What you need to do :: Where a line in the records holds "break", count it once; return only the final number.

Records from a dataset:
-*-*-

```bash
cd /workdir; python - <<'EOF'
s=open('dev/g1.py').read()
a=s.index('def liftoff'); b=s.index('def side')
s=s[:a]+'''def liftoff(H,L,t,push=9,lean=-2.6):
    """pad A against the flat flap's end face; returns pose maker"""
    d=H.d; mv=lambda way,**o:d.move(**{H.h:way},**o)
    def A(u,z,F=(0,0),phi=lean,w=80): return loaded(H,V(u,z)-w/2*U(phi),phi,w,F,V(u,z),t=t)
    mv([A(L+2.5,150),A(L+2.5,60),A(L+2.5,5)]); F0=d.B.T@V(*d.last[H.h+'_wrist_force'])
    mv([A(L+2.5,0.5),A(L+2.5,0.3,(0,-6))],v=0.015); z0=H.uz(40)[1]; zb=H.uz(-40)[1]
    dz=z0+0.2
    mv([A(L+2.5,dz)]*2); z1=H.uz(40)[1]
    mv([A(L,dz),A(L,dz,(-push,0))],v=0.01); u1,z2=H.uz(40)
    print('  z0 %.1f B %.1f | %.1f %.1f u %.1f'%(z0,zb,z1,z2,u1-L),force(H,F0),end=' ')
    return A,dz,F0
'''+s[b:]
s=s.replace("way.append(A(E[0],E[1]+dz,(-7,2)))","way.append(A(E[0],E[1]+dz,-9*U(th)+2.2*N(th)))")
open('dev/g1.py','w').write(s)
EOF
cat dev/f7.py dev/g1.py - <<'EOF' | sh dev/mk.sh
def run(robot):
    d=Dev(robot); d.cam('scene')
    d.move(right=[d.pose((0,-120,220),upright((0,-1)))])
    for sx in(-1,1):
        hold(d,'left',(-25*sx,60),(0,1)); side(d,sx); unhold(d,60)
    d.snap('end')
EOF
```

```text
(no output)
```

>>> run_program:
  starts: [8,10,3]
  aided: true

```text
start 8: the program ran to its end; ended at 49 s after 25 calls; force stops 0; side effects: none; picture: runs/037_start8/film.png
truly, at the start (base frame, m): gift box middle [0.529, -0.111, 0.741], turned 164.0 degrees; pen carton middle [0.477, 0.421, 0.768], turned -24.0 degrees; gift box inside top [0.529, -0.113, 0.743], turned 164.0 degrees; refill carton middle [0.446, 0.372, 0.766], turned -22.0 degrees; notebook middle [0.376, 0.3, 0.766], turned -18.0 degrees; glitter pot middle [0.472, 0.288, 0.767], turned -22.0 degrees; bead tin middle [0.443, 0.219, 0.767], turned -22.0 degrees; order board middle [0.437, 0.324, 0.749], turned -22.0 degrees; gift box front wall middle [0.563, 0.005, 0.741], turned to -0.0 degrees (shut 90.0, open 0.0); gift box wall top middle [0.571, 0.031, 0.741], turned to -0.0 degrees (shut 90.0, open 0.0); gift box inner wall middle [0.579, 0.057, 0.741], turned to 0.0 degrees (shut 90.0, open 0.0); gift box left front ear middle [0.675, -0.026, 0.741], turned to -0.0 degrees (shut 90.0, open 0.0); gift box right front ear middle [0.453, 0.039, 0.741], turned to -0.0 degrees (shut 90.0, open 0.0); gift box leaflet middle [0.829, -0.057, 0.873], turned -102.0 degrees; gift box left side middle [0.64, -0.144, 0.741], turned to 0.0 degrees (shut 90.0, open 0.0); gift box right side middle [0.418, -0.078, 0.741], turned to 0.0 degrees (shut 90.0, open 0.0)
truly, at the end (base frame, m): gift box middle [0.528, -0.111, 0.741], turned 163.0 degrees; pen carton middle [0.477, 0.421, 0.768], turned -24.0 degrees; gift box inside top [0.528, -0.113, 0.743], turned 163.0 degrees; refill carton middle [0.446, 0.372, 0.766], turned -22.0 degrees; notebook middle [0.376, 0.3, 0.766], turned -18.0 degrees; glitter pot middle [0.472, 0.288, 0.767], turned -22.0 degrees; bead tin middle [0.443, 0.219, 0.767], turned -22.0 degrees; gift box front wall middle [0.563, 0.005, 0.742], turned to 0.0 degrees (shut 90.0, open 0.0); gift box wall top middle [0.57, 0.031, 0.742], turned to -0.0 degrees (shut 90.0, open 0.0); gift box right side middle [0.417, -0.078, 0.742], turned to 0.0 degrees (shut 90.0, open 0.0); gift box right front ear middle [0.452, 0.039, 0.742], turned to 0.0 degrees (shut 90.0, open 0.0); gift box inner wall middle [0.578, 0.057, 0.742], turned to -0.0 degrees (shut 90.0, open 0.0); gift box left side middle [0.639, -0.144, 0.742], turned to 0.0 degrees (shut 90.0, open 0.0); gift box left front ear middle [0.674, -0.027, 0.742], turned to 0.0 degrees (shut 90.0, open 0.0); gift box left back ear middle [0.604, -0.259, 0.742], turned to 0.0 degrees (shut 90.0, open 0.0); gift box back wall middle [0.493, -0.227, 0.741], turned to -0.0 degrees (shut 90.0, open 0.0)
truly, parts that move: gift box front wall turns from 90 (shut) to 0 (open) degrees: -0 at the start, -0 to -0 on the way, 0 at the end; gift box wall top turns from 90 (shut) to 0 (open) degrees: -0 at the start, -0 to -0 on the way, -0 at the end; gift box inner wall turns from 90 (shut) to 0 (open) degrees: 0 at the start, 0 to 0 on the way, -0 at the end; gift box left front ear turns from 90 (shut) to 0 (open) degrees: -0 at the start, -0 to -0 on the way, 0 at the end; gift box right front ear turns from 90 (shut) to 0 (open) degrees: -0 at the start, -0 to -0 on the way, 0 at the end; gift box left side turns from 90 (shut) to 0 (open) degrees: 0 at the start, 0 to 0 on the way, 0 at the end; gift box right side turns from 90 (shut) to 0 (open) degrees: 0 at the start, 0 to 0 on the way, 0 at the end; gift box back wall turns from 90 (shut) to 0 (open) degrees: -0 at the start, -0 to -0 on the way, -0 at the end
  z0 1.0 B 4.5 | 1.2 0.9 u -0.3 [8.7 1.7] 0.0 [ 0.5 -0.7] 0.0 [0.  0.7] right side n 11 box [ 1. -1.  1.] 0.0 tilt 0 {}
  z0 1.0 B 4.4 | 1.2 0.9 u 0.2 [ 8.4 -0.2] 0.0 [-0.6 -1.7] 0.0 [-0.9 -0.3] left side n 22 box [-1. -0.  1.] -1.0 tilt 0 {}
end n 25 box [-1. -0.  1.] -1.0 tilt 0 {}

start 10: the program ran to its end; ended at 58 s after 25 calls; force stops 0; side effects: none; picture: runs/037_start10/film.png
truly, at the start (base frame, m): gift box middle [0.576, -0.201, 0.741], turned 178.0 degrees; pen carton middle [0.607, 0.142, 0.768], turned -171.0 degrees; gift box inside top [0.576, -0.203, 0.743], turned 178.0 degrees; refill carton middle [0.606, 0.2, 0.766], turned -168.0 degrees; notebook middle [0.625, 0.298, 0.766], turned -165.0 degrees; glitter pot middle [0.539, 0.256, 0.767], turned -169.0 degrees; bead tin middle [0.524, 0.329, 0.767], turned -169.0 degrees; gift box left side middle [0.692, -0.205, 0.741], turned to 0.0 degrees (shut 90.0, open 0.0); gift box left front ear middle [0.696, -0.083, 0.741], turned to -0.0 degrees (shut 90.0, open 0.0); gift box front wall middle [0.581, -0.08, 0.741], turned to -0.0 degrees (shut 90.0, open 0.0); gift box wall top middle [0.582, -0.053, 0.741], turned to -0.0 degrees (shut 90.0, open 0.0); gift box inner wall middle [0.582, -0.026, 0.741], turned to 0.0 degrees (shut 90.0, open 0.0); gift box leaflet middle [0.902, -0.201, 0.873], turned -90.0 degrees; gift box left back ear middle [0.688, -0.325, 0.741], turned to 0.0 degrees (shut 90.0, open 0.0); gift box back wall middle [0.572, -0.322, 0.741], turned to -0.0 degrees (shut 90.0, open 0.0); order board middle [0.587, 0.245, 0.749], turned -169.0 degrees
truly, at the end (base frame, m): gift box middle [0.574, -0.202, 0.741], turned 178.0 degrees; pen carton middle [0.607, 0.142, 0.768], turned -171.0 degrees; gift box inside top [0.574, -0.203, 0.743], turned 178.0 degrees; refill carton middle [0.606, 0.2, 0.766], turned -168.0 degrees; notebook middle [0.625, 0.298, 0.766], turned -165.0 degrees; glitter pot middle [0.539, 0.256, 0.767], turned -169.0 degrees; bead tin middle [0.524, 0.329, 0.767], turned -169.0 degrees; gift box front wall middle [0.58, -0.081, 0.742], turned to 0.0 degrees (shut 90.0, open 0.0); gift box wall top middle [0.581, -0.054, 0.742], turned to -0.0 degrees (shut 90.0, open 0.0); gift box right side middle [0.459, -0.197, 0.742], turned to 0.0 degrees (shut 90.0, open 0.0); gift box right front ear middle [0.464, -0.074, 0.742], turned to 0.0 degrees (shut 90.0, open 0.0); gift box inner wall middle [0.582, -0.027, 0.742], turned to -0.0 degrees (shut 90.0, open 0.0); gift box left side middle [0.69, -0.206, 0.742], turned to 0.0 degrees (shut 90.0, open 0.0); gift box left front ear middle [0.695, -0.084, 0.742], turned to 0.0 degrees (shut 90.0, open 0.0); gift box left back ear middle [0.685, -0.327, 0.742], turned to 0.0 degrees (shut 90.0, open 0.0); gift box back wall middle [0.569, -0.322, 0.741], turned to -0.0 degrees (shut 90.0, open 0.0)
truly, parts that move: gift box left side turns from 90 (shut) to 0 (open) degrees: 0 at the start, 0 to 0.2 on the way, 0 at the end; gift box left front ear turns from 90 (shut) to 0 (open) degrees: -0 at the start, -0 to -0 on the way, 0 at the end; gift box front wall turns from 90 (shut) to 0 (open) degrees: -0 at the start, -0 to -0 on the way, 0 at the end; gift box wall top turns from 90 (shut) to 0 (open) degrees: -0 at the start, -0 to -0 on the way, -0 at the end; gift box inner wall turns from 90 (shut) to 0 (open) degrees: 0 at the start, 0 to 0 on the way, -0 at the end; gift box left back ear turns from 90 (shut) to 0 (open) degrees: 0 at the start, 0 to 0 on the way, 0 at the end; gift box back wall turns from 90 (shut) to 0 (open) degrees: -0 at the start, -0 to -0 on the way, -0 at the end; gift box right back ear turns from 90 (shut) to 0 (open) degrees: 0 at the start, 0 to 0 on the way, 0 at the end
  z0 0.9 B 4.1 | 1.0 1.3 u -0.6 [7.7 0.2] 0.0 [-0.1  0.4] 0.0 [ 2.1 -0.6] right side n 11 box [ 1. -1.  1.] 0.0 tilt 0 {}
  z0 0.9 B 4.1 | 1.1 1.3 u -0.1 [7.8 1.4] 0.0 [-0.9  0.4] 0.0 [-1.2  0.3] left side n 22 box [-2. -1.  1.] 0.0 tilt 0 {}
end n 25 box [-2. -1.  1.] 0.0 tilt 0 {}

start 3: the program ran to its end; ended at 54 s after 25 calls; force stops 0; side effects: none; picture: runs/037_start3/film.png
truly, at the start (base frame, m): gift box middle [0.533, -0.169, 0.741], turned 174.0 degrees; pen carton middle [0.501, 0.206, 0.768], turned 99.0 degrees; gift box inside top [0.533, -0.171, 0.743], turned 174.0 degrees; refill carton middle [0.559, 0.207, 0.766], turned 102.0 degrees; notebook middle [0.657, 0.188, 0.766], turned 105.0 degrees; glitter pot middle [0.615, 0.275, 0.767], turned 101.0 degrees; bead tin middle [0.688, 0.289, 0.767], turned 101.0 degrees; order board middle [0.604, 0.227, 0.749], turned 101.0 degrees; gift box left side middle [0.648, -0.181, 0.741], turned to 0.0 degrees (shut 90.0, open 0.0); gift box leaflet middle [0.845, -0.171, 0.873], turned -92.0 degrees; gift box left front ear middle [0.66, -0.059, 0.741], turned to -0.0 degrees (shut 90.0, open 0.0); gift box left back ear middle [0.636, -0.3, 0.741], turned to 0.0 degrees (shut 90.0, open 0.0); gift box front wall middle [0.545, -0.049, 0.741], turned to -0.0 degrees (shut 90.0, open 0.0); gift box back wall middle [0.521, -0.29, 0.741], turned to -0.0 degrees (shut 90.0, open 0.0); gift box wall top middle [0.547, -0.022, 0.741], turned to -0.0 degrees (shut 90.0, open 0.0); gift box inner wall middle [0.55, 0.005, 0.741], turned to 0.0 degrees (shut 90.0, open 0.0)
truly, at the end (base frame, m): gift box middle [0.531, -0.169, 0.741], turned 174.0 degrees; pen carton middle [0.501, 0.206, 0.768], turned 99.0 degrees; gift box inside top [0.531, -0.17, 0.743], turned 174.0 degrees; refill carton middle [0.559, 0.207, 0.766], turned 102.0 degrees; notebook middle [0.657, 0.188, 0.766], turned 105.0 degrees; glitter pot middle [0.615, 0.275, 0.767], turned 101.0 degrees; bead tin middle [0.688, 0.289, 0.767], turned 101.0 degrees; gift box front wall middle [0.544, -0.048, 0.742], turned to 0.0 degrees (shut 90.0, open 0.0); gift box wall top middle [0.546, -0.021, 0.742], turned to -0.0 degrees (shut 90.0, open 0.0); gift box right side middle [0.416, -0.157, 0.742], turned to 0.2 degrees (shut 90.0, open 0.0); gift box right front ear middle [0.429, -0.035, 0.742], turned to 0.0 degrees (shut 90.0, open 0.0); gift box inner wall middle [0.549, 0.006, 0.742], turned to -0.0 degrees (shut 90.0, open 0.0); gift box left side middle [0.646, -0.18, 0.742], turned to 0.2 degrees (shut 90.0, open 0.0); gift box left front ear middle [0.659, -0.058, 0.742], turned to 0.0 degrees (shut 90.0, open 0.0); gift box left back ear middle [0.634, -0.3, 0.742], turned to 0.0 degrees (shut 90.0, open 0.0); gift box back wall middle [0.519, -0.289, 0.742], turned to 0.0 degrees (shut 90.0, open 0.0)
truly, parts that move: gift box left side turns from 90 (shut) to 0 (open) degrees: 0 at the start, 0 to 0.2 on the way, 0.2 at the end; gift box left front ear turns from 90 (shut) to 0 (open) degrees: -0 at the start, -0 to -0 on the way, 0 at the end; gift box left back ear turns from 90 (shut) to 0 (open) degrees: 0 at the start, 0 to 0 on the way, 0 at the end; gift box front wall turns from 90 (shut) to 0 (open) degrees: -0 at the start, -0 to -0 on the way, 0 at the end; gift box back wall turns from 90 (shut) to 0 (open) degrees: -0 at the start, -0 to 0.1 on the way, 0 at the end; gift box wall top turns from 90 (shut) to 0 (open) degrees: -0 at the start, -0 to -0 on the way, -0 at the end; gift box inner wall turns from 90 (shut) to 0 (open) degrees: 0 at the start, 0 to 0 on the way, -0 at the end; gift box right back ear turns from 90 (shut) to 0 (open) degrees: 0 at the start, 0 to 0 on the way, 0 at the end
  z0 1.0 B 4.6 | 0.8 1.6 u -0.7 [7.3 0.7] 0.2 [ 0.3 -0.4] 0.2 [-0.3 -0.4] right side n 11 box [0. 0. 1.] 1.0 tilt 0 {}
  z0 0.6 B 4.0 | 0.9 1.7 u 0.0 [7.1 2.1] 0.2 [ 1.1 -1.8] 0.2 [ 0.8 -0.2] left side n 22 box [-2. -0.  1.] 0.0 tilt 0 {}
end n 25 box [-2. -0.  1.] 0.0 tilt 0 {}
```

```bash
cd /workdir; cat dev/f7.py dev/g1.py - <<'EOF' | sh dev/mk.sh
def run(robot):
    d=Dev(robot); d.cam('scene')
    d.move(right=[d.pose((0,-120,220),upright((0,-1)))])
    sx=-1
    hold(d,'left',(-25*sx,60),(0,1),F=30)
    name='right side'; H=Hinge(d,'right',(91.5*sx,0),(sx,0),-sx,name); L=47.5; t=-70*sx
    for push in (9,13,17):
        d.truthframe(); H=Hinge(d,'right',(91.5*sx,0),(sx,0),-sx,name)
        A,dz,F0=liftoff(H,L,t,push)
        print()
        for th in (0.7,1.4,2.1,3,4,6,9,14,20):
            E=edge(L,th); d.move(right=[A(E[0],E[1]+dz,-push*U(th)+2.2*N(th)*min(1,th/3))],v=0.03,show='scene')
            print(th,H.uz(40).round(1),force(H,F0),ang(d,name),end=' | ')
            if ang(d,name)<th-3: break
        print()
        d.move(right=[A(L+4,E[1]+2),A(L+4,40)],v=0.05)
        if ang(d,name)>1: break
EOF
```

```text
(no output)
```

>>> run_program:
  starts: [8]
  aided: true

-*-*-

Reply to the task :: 2